In a 2012 World Health Organization (WHO) report on electronic cigarettes from the Conference of Parties to the Framework Convention on Tobacco Control, WHO states:
"the use of ENDS could hamper the implementation of Article 8 (Protection from exposure to tobacco smoke) as ENDS users in public places may claim that their electronic cigarette does not contain tobacco and/or does not produce second-hand tobacco smoke."
The Rest of the Story
This would be a valid argument if electronic cigarettes produced tobacco smoke and users were lying in claiming that these products do not produce secondhand smoke.
But the truth is that electronic cigarettes do not contain tobacco and do not produce secondhand smoke! Thus, it is the World Health Organization - not electronic cigarette users - who are hampering the implementation of Article 8 of the Framework Convention on Tobacco Control.
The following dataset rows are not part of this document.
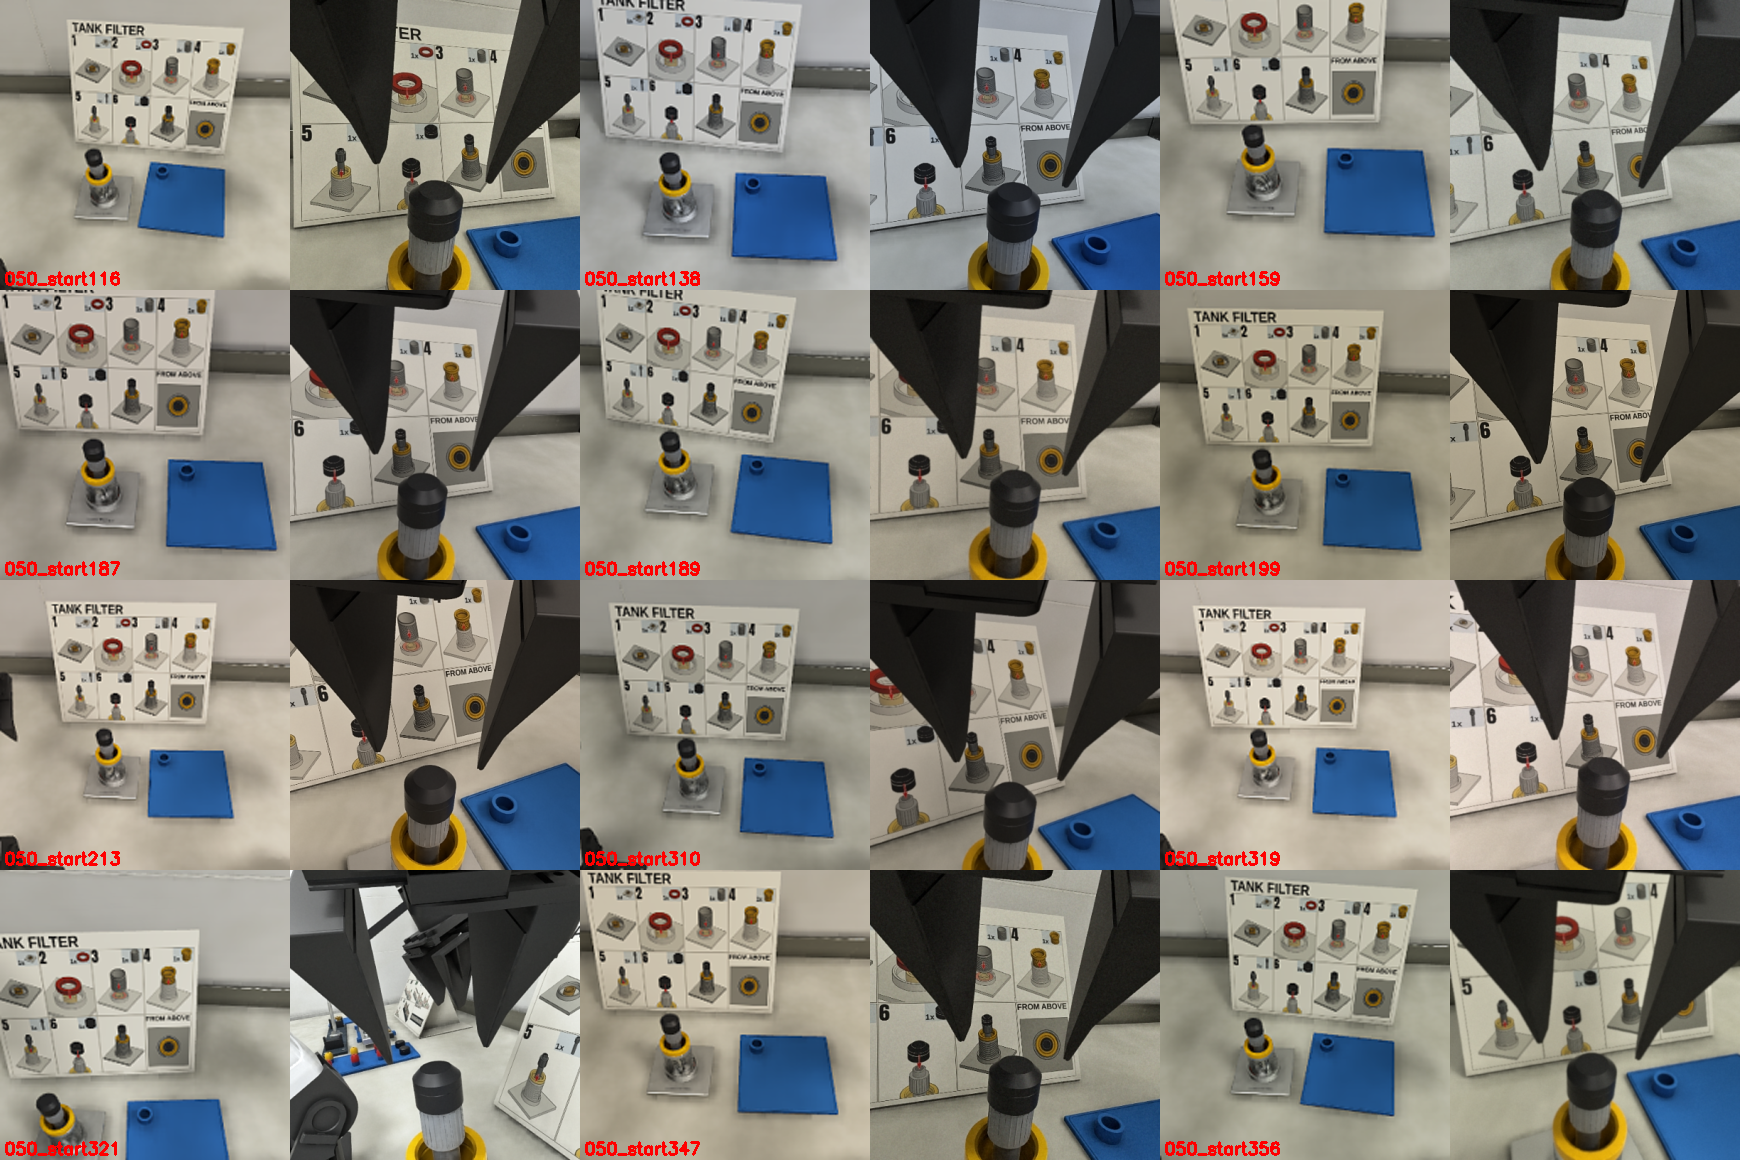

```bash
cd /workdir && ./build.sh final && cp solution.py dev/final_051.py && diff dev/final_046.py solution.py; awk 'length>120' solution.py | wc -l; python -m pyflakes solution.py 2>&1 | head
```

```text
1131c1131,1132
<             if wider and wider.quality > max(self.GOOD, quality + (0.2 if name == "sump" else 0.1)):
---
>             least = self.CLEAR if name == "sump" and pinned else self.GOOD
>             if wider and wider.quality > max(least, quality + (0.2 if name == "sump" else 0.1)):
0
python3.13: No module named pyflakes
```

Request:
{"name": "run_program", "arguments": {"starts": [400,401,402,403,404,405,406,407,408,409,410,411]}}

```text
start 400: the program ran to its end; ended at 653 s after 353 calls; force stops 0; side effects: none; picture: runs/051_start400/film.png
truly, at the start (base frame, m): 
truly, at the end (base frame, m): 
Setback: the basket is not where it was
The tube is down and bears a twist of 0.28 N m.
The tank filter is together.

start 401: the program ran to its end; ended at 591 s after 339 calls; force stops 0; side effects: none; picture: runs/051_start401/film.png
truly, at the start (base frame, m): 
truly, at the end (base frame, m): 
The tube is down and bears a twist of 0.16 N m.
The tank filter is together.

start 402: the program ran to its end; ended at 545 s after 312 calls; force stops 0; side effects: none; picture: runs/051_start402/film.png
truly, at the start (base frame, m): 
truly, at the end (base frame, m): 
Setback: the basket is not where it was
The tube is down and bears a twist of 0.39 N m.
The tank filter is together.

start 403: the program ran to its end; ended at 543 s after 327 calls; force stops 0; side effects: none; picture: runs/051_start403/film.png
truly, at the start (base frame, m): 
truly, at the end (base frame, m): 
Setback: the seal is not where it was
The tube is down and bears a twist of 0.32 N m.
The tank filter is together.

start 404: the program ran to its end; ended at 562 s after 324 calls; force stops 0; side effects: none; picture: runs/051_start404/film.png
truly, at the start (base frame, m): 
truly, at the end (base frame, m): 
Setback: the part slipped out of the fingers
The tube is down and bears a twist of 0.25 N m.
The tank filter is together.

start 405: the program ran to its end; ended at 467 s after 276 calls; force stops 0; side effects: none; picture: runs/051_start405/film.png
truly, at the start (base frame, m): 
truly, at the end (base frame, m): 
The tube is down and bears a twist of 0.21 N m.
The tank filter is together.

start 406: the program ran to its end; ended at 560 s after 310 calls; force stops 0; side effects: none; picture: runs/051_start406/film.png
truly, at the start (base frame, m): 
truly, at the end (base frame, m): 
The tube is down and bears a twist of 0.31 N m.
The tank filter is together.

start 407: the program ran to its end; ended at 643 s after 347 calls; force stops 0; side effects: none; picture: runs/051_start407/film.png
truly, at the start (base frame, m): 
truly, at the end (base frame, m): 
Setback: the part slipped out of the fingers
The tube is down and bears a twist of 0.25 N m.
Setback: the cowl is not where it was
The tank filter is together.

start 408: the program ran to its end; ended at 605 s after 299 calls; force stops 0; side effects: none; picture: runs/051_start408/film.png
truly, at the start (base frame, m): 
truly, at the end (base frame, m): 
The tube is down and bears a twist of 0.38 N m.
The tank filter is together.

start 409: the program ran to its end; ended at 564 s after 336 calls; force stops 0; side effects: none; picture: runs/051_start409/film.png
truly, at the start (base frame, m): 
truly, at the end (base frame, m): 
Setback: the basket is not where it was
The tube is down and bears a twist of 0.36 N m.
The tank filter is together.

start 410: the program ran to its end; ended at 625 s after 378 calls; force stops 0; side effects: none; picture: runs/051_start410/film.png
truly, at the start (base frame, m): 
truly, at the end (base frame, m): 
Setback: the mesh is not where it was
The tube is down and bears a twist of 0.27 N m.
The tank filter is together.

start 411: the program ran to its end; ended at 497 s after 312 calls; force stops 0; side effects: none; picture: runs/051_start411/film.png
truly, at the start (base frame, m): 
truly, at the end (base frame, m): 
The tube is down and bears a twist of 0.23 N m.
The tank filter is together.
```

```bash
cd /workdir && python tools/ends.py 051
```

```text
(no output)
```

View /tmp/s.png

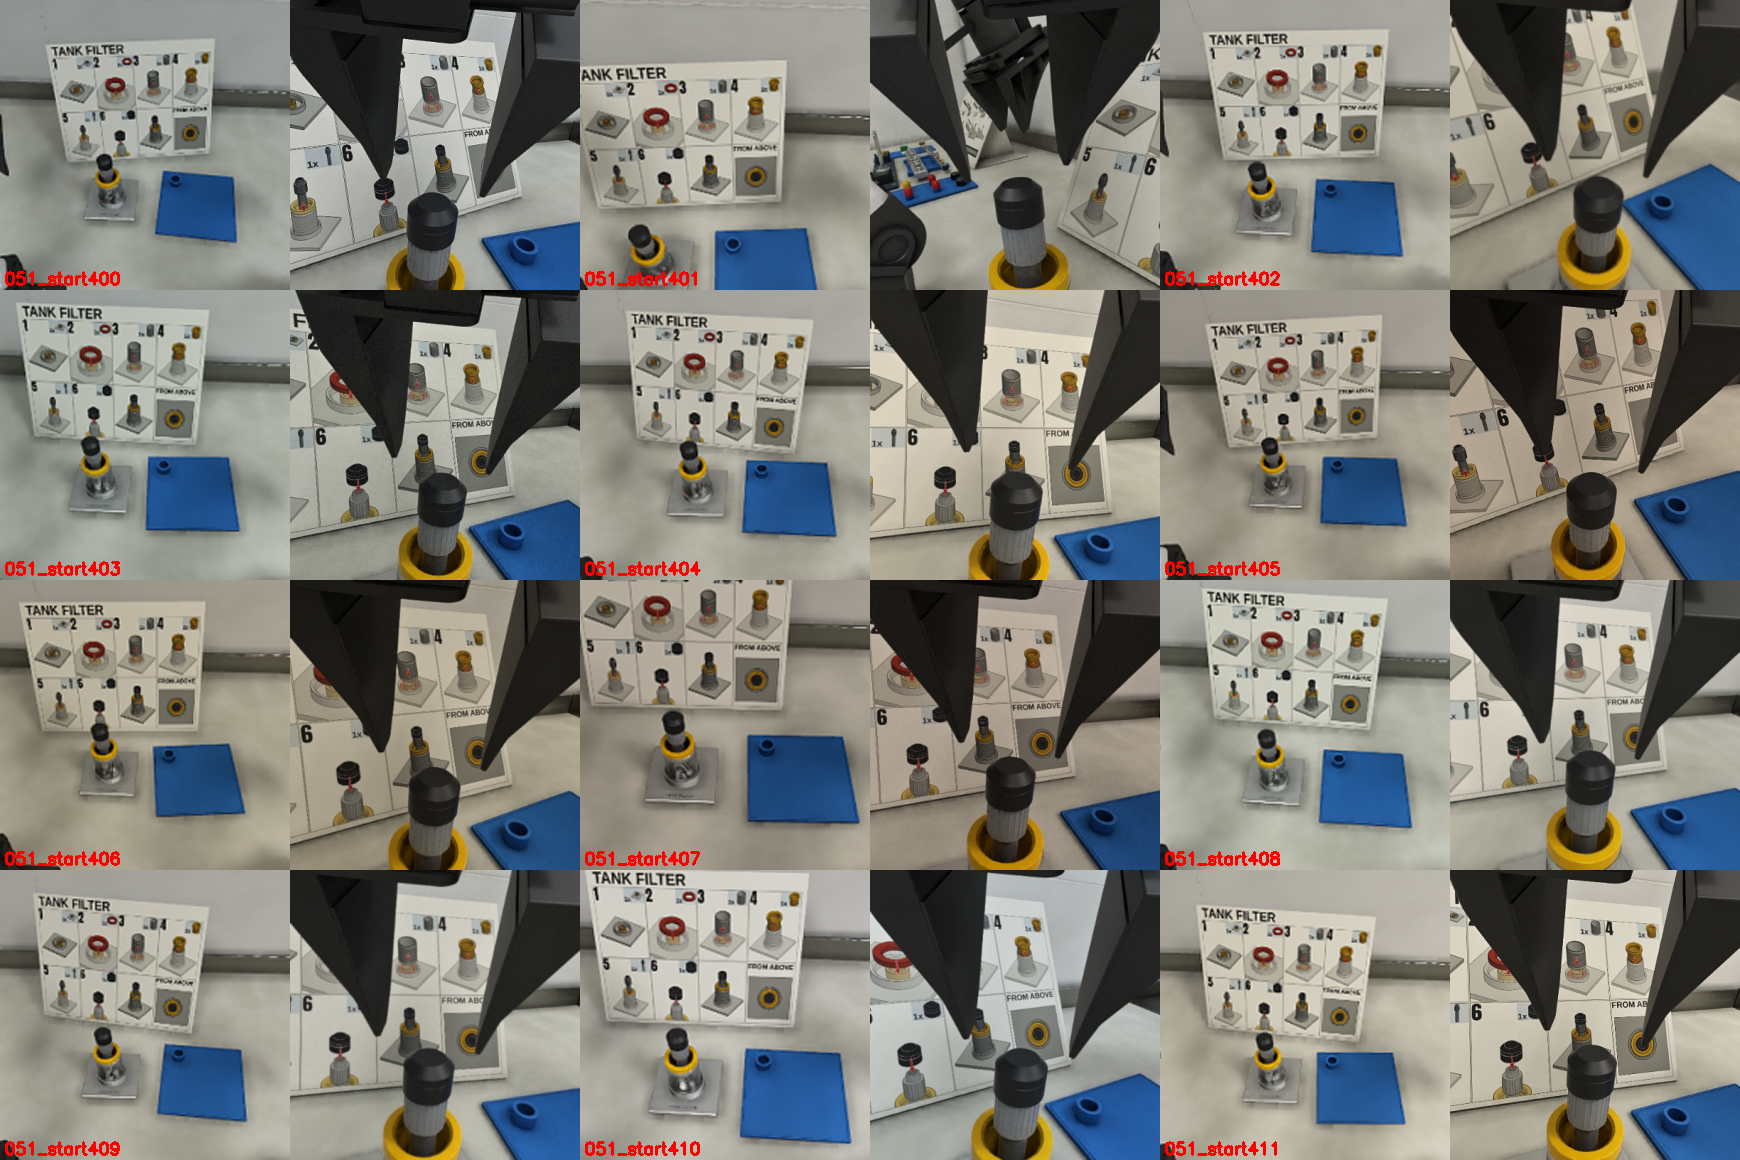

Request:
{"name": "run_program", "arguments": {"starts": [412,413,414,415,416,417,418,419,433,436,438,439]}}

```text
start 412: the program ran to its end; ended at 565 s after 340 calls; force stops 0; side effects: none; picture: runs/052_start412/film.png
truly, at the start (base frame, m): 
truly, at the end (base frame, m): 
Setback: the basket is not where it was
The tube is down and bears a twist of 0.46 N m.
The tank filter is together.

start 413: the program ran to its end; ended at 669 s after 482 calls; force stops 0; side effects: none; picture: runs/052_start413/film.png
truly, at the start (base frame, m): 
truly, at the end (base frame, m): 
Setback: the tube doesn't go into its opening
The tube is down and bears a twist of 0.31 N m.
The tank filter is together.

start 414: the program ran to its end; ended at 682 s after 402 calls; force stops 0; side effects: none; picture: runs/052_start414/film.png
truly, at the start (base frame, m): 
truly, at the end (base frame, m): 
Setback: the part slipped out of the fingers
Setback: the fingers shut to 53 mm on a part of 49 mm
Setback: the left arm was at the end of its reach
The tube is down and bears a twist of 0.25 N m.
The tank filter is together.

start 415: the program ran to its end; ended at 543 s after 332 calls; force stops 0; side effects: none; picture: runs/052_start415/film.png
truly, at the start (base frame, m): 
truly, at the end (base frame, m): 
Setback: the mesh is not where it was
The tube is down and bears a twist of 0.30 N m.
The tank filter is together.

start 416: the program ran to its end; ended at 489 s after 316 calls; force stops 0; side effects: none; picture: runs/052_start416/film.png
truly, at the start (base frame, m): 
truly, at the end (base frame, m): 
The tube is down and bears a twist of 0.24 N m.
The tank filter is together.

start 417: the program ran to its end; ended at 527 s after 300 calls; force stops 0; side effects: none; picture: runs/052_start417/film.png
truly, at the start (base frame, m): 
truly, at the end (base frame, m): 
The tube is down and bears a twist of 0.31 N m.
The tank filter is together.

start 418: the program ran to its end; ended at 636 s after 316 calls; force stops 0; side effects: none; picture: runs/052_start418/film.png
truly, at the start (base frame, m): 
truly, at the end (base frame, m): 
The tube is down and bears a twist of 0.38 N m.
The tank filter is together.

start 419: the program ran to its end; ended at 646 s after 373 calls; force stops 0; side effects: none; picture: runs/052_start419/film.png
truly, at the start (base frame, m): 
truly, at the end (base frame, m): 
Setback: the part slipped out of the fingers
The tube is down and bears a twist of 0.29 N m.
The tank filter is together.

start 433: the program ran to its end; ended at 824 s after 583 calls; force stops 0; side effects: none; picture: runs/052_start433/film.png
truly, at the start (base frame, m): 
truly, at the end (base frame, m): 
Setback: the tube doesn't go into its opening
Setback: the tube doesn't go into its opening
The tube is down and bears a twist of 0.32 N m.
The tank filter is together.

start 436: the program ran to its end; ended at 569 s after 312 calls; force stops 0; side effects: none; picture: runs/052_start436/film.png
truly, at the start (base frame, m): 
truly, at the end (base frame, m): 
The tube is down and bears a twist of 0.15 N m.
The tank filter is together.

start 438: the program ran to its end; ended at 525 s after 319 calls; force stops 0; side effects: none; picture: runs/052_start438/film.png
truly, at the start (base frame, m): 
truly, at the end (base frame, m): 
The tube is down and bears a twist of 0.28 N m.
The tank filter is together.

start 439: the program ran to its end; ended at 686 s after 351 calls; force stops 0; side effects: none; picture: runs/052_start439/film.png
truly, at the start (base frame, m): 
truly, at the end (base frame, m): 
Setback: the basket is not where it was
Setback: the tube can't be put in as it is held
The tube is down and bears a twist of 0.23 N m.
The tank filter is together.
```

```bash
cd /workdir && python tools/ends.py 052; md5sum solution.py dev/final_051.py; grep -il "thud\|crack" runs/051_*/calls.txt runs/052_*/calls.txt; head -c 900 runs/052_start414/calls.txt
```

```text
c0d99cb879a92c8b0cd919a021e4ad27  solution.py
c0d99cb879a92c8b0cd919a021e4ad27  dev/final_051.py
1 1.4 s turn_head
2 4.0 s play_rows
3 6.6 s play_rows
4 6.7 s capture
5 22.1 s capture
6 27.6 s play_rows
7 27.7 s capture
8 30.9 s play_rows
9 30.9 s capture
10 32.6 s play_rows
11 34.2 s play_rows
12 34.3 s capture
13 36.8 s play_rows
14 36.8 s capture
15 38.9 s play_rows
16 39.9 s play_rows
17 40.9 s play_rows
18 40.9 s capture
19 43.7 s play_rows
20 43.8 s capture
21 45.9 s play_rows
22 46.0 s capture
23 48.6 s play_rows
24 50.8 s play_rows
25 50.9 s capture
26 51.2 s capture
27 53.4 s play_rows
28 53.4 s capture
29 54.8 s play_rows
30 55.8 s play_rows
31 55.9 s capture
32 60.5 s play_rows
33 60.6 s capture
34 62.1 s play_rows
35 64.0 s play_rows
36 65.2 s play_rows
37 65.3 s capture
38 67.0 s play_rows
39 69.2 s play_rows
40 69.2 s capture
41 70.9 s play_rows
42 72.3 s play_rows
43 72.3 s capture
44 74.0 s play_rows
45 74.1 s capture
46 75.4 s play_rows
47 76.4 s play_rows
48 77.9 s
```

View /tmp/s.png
Because they do not produce secondhand smoke and involve no combustion of tobacco, the use of electronic cigarettes actually greatly reduces, rather than increases public exposure to secondhand smoke. Every electronic cigarette used represents that much less secondhand smoke that is produced. In fact, one of the major advantages of electronic cigarettes is that they do not produce secondhand smoke, and thus they benefit not only the user, but also the people who might otherwise be exposed to that person's cigarette smoke.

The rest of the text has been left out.